BERLIN (Reuters) – The European Union wants to avoid a subsidy race against the United States and does not want to fare behind Mexico or Canada as a trading partner, German Chancellor Olaf Scholz said on Friday.
Scholz was speaking alongside Italian Prime Minister Giorgia Meloni in Berlin ahead of an EU summit next week that will discuss funding for green industry projects to counterbalance subsidies in the United States and China.
The EU wants to adapt its state aid rules to prevent an exodus of investment triggered by Washington’s Inflation Reduction Act, fearing it might lure away EU businesses and disadvantage European companies.

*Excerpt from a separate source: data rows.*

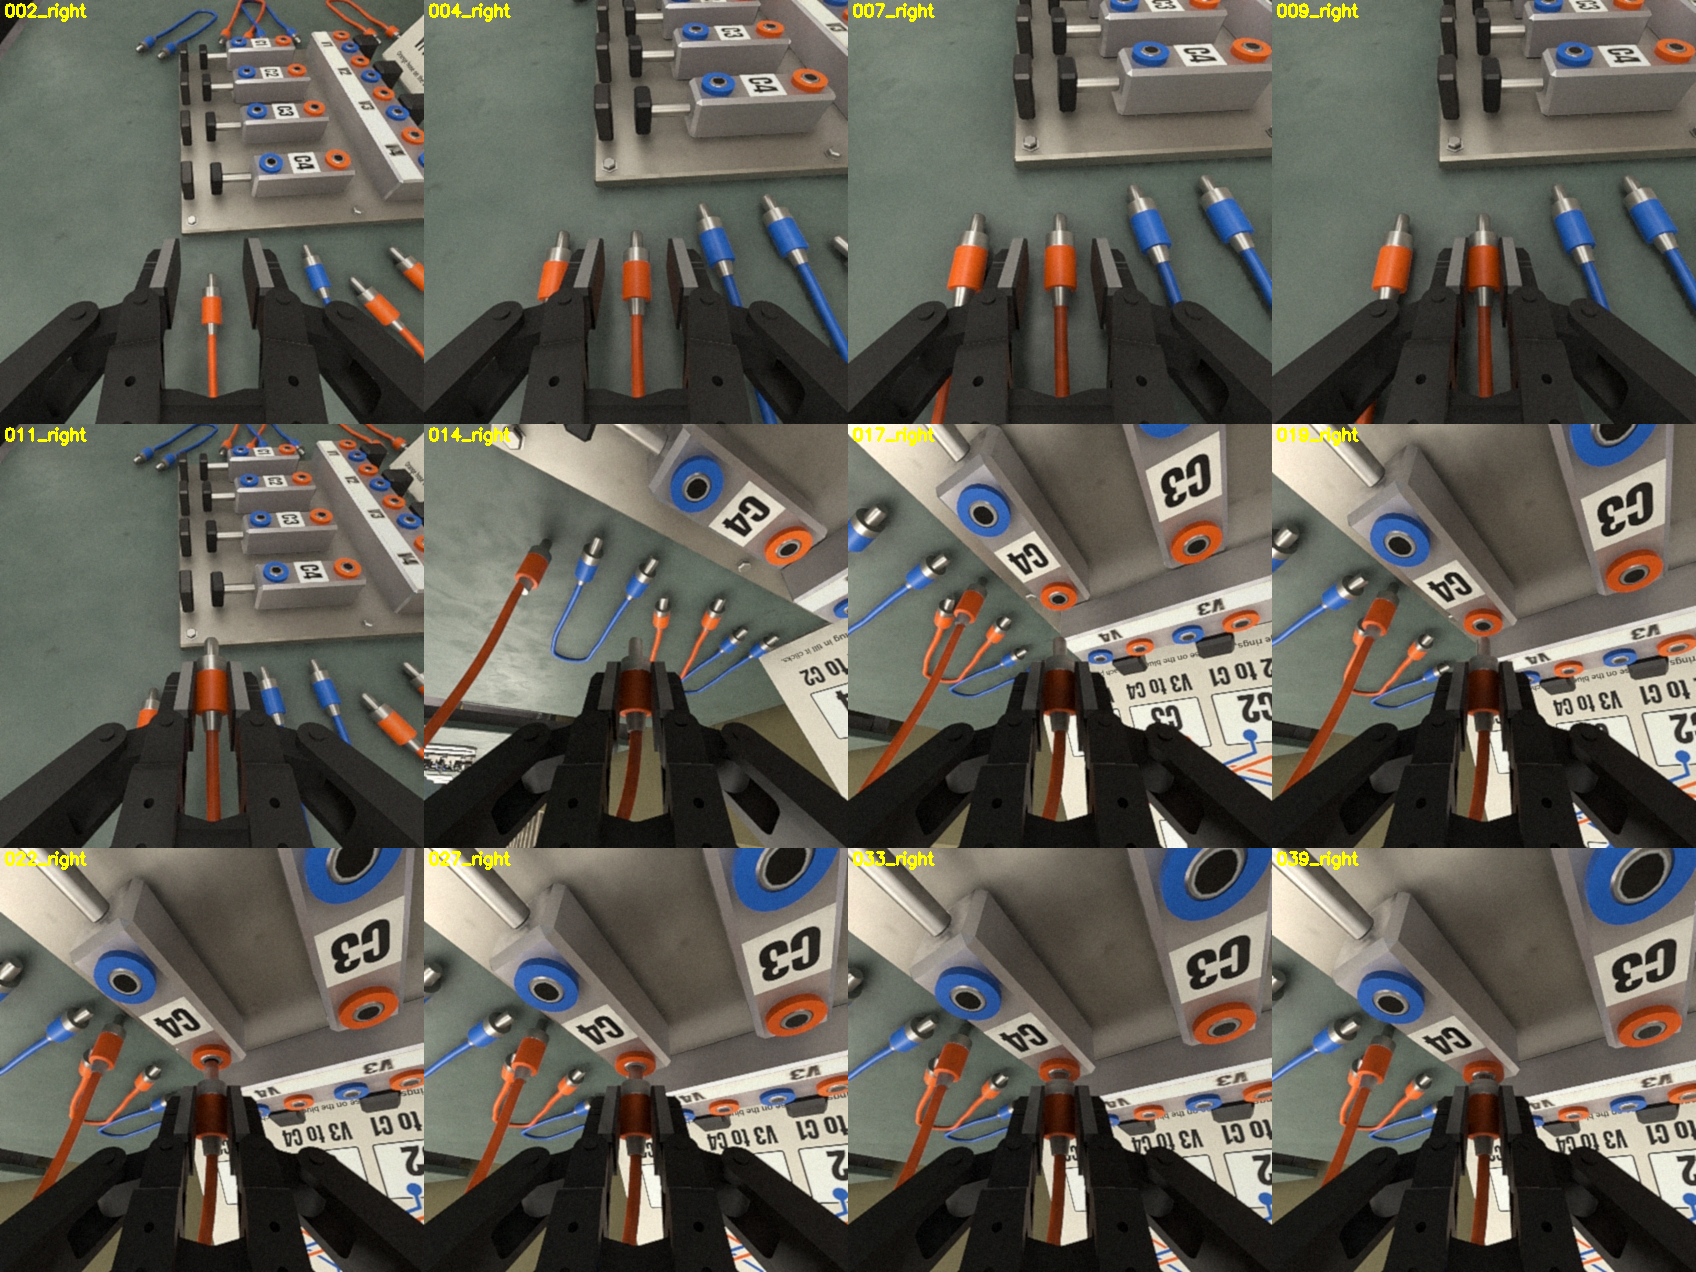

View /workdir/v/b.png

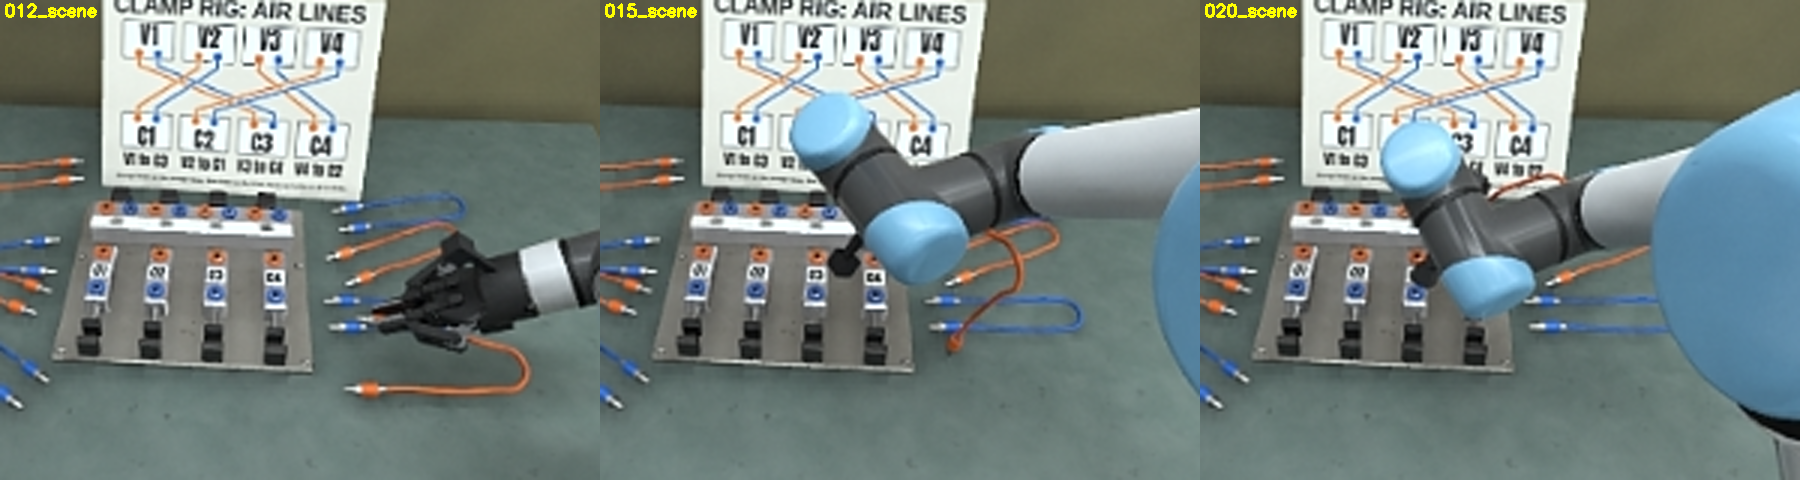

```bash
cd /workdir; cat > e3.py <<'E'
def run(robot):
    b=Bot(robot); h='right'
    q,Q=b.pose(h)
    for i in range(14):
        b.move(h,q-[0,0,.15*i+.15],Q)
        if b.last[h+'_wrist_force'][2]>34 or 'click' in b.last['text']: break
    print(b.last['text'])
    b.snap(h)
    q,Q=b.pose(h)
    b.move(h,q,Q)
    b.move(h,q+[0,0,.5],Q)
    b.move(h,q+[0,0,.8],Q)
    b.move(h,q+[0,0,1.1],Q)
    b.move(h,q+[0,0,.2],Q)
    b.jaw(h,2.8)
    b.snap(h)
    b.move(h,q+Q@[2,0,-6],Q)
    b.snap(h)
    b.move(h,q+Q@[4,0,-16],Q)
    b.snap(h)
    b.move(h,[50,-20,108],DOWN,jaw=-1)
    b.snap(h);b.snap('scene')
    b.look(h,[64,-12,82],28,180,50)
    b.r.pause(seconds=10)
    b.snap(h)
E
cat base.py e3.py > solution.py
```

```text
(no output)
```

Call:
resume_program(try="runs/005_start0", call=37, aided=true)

“We are all in agreement that we don’t want to enter a worldwide subsidy competition,” Scholz said. “That would be terrible, not so many could keep up – some countries maybe, but that also would not be the goal of things.”
“We don’t want to be treated worse than Mexico and Canada,” he said, referring to two of the other big trading partners with the United States.
Meloni, in her first visit to the German capital since becoming Italian prime minister last year, urged “full flexibility” on using EU funds to boost the bloc’s competitiveness. Meloni previously urged “caution” to ensure the EU’s proposals do not weaken the bloc’s single market.
MELONI DISAVOWS ‘ALLERGY’ REMARK
Though Meloni became prime minister as head of the most right-wing Italian government since World War Two, she has since struck a more moderate tone.
In 2019, she was quoted in a newspaper article as saying she was “allergic” to Germany but on Friday said she had no memory of making that remark.
“I have no memory of (having said) this … I have said that German, among the languages I have studied, is the only one I have not been able to learn well,” Meloni said.
Vowing a tough line on immigration, her government has tightened rules governing migrant rescues at sea.
“We can’t allow immigration policy to be decided by people smugglers,” Meloni said on Friday, adding that if illegal immigration could be halted there may be more scope to increase immigration by legal channels. She said she saw the possibility of an increased role for Italian consulates in Africa to handle immigration requests.
Scholz said it was important to find agreements with origin countries to return illegal migrants, but he added that the EU must keep legal channels for migration open.